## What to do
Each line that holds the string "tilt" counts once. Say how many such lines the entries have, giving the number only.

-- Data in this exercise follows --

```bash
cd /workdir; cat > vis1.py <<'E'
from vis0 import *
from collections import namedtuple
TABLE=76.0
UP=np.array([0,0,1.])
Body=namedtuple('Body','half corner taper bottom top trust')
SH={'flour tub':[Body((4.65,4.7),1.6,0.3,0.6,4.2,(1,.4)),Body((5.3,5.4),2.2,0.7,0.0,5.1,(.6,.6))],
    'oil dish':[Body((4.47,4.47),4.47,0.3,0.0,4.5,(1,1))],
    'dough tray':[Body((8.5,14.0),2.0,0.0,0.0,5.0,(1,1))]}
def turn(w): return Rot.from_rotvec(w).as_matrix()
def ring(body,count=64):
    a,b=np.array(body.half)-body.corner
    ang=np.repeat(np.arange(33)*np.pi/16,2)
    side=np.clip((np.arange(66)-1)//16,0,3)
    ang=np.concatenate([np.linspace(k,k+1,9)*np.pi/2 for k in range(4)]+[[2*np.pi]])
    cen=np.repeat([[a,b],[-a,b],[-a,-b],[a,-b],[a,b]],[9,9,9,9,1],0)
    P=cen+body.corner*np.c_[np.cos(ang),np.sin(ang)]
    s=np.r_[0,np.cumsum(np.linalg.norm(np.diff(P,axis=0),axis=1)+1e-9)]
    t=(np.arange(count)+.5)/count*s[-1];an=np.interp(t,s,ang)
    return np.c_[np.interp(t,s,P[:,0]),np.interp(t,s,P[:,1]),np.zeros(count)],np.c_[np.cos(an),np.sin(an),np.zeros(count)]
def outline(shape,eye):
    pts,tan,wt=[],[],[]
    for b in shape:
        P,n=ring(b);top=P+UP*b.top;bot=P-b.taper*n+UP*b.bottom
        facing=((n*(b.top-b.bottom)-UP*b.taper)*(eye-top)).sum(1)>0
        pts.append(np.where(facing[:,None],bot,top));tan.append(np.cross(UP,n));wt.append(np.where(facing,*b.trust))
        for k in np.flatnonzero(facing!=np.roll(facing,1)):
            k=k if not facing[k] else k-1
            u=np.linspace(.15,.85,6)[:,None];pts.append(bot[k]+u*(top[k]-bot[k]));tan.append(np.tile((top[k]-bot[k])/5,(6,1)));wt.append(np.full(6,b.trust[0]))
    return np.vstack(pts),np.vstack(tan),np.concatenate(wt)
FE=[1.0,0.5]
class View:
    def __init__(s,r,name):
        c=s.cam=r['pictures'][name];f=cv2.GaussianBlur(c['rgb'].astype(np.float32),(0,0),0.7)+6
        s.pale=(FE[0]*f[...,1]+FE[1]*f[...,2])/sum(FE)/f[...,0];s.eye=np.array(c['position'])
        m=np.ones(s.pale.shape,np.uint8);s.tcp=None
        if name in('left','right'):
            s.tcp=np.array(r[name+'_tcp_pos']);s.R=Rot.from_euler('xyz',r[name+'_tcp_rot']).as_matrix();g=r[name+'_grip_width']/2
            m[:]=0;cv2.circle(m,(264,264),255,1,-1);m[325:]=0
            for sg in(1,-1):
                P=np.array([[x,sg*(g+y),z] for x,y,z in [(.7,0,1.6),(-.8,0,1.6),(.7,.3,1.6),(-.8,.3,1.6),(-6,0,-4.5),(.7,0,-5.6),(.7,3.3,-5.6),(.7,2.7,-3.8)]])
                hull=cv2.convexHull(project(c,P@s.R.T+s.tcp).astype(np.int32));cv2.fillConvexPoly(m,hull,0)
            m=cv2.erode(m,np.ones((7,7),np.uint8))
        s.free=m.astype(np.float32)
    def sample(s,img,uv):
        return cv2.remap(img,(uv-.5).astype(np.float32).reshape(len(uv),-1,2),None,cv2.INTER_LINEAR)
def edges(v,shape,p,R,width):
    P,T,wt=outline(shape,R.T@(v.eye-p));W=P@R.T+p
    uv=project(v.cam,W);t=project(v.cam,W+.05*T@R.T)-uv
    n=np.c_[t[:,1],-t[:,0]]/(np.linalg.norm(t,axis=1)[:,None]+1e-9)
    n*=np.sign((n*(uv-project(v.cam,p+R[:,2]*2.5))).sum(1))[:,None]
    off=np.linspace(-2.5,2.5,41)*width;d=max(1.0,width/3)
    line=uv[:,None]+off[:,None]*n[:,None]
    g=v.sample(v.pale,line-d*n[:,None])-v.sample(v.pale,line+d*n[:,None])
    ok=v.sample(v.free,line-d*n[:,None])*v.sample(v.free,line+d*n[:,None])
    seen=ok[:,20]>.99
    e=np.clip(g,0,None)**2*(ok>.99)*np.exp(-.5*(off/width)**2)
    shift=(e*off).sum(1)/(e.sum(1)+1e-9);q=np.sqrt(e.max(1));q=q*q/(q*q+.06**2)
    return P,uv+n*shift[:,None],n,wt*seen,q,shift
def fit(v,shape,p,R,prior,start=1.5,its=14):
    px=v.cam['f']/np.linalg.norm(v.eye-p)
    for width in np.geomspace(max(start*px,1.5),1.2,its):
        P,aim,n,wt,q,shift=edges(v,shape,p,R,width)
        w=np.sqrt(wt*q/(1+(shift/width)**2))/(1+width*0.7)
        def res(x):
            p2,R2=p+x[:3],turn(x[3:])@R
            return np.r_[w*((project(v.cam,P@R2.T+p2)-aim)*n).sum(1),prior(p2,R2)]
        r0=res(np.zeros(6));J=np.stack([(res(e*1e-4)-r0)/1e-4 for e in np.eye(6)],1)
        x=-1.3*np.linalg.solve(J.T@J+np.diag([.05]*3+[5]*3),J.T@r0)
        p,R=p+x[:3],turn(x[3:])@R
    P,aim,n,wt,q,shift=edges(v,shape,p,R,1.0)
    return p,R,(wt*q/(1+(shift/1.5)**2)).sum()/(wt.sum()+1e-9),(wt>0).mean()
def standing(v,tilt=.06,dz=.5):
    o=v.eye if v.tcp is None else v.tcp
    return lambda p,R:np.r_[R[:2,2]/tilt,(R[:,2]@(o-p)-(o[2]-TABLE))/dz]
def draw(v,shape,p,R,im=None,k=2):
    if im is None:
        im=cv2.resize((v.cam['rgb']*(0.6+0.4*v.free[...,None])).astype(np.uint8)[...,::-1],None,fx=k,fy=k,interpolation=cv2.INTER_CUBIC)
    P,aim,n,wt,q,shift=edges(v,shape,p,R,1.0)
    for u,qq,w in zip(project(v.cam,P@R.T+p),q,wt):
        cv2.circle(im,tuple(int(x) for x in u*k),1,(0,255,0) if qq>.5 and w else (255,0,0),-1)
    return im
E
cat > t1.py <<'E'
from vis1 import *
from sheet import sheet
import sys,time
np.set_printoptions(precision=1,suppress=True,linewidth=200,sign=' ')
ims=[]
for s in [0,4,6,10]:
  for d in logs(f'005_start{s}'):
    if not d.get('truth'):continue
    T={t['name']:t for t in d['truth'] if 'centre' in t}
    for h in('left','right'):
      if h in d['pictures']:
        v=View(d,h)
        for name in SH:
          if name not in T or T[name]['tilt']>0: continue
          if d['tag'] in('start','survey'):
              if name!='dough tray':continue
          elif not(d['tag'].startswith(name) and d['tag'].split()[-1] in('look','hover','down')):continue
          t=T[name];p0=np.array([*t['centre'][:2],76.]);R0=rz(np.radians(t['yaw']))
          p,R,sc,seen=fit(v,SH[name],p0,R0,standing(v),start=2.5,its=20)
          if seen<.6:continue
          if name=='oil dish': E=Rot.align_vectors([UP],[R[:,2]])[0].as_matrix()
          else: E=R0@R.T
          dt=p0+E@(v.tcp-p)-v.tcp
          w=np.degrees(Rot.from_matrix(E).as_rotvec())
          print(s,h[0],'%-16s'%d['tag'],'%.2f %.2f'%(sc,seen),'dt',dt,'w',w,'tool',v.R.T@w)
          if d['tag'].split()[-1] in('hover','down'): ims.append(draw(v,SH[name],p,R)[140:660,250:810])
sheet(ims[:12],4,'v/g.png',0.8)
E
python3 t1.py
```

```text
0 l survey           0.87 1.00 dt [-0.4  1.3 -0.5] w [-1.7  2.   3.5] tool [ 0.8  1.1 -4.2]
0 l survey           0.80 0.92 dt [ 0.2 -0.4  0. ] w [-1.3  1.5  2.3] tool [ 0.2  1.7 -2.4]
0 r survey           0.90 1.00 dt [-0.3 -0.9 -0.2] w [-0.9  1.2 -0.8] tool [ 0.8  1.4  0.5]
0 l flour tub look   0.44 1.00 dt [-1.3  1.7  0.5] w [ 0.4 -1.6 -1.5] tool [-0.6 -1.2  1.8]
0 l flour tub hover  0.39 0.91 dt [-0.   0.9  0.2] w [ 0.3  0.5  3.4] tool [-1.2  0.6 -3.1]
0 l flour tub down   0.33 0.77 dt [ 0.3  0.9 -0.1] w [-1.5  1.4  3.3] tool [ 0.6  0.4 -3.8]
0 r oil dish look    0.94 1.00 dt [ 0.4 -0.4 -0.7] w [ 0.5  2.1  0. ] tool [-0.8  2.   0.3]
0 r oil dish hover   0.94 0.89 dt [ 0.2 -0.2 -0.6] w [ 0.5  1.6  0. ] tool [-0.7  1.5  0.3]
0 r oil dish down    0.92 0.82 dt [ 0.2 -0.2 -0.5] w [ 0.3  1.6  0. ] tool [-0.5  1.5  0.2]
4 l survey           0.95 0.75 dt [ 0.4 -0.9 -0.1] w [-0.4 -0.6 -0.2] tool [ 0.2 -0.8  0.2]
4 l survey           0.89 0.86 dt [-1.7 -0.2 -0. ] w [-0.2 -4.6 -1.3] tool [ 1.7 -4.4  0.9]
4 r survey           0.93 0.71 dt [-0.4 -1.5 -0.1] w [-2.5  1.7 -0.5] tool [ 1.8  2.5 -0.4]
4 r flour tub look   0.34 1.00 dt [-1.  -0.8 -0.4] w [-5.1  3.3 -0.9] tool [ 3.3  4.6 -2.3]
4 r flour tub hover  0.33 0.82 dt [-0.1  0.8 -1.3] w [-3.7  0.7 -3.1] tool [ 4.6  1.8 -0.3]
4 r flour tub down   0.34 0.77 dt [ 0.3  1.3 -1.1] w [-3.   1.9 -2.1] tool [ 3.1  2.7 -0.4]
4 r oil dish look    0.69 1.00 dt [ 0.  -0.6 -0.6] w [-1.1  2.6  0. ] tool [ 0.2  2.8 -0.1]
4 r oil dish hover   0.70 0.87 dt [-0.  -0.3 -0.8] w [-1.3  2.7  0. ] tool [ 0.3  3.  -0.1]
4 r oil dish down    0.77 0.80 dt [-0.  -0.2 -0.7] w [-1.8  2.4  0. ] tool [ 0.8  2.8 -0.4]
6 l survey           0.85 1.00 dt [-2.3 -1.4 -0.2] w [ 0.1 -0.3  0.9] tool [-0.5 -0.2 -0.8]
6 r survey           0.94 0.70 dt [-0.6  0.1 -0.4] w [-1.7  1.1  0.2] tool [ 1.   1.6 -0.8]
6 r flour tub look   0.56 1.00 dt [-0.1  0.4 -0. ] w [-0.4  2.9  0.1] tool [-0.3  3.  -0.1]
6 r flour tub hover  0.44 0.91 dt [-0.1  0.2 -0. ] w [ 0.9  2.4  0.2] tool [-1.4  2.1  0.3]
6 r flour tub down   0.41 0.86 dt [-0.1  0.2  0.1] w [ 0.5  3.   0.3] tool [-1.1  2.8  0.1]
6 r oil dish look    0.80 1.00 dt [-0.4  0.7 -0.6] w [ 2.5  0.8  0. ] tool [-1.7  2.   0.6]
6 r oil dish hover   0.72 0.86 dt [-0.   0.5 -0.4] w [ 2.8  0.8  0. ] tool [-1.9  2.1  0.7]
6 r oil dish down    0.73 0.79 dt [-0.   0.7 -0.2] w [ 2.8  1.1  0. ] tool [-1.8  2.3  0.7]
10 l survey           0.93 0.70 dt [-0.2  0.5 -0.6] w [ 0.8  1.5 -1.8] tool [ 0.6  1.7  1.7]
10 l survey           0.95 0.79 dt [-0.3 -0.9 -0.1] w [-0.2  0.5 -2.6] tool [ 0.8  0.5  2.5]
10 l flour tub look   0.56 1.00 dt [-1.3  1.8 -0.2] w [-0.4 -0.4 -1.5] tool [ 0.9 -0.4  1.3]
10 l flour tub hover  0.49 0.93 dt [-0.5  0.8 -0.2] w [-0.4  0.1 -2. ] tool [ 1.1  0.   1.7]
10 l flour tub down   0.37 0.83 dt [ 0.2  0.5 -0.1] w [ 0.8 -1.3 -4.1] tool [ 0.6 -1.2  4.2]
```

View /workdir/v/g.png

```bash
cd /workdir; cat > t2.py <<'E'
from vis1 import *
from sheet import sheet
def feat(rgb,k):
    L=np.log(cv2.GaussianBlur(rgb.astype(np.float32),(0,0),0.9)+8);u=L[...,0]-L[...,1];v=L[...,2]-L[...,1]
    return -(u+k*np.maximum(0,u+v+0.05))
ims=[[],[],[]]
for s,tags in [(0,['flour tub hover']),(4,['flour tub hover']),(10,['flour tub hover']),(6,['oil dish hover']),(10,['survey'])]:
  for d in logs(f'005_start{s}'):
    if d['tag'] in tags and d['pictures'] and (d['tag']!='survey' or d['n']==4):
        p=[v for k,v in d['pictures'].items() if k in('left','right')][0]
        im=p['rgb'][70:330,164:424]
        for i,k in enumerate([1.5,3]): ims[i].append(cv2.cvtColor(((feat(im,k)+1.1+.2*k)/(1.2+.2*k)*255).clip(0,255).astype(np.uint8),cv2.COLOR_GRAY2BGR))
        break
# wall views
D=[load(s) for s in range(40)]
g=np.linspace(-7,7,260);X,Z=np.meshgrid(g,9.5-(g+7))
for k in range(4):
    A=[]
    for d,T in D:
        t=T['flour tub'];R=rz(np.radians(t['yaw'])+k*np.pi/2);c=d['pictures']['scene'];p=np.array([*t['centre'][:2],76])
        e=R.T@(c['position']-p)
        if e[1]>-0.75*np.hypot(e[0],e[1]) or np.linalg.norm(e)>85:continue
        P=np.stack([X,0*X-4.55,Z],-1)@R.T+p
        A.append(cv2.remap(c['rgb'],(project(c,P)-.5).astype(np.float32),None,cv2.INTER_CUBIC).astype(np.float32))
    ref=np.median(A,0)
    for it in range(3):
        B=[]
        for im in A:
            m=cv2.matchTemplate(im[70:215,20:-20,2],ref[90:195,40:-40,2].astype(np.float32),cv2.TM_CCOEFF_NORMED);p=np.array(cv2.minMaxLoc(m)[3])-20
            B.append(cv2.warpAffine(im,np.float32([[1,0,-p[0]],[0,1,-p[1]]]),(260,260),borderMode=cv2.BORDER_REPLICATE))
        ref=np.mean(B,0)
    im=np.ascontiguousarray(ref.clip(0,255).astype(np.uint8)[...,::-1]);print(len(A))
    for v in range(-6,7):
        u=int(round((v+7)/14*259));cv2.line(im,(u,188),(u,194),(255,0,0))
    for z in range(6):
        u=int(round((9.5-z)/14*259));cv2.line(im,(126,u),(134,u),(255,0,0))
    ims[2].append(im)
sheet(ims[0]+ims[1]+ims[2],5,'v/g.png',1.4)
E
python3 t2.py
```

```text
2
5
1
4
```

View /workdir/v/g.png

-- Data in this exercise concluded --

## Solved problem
3